In 2014 alone, Federal regulators issued over 2,400 new
rules, of which 77 were classified as major. To me, this seems
like a little bit of an over onslaught of new red tape.
While I understand the need for some level of regulation,
I'm concerned that small businesses are not being heard, or
even considered, when these rules come down through the
pipeline. Small businesses, as we hear today, are unique and
disproportionately affected by the cost of regulation. A
company with under 50 employees annually spends 17 percent more
than the average company to comply with federal regulations.
While this may not seem like much, just imagine if that 17
percent could be used differently, for hiring additional
employees, and other issues.
As Chairman of a Subcommittee over Investigation, Oversight
and Regulation, I am working hard to help ensure the regulatory
burdens on small firms are reduced so that these businesses can
focus on creating jobs and spurring on economic growth.
I would like to thank each of the witnesses for taking time
to be here and provide their testimony today on the ways we can
work together to reduce regulatory burdens on small businesses.
I look forward to hearing your testimony.
We'll now explain the timing of the clock. If a Committee
member has, first, if any Committee member has an opening
statement prepared, I ask that they might be submitted for the
record.
I'd like to take a moment to explain the timing lights for
you. You will have five minutes for your testimony, to deliver
that testimony. The light will start out green. When you have
one minute remaining it will turn yellow. Finally at the end of
your five minutes it will turn red. I ask that you try to
adhere to that. We will have a little extra flexibility.
With that being said, we would like to start with the
introductions. Mr. Hafen is our first witness. Mr. Hafen is the
president and CEO of Nevada Bank and Trust, headquartered in
Caliente, Nevada. Mr. Hafen is testifying on behalf of Nevada
Bankers Association. Welcome, and you have five minutes, and
you may begin.
STATEMENT OF SPENCER HAFEN, PRESIDENT & CEO OF NEVADA BANK AND
TRUST COMPANY ON BEHALF OF NEVADA BANKERS ASSOCIATION
Mr. HAFEN. Thank you, Mr. Hardy. I guess I should push my
button so everybody can hear.
Thank you, Mr. Hardy, Representative Hardy, for the
opportunity in which I can spend just a few minutes and to
share some of my thoughts on the regulatory environment in
which we do business.
I'd like to tell the Committee just a little bit about
myself and about the bank in which I work. I grew up in Nevada.

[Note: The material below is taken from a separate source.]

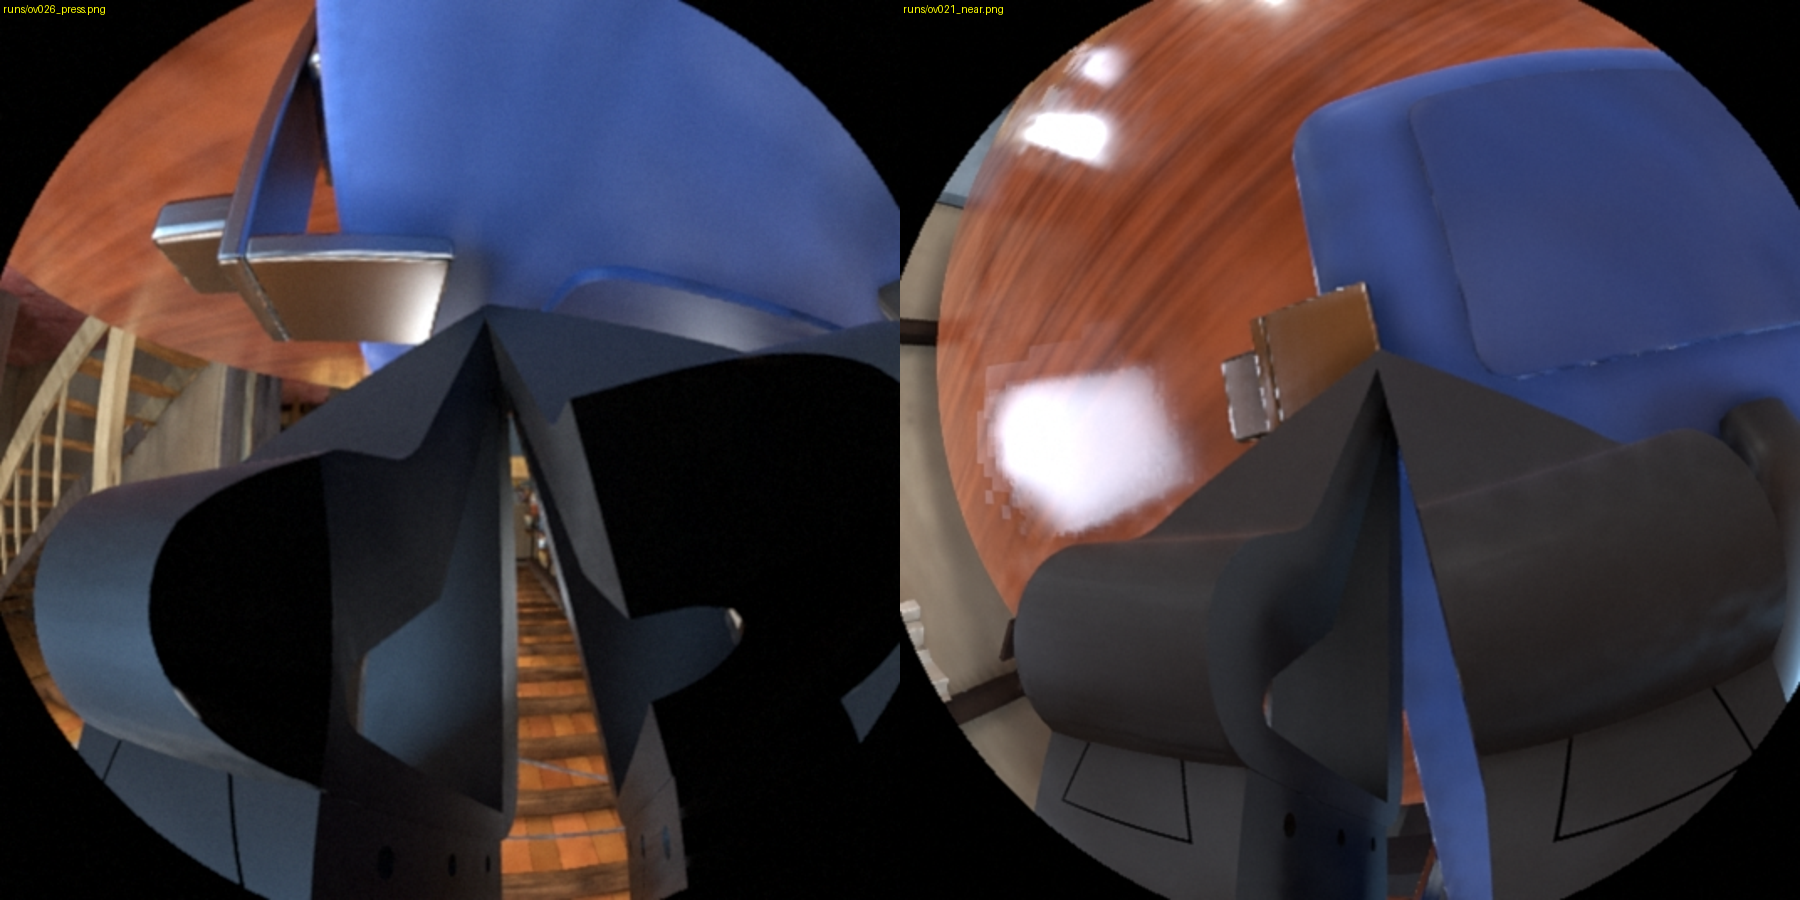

I'm a native Nevadan, and I've lived in Nevada for over 40
years. I'm grateful for the opportunity to represent the Nevada
Bankers Association today. I'm the President, as you mentioned,
the President & CEO of Nevada Bank and Trust, a small community
bank located in Caliente, Nevada, with assets right around $112
million.
This bank was created by a group of small businessmen in
1978. This group of small businessmen had to travel over 30
miles to do their banking at that time, and sometimes I think
30 miles isn't much, but in '78 it was quite the chore to go up
the hill to Pioche.
So this group of gentlemen, they got together and they
formed this little bank, and from the time of its inception to
the peak of its existence it had nine branches. Their dream was
to have a small bank in every small town along US 93, which as
many of you know, travels from southern Nevada clear to the
northern tip of Nevada and on, and they accomplished that.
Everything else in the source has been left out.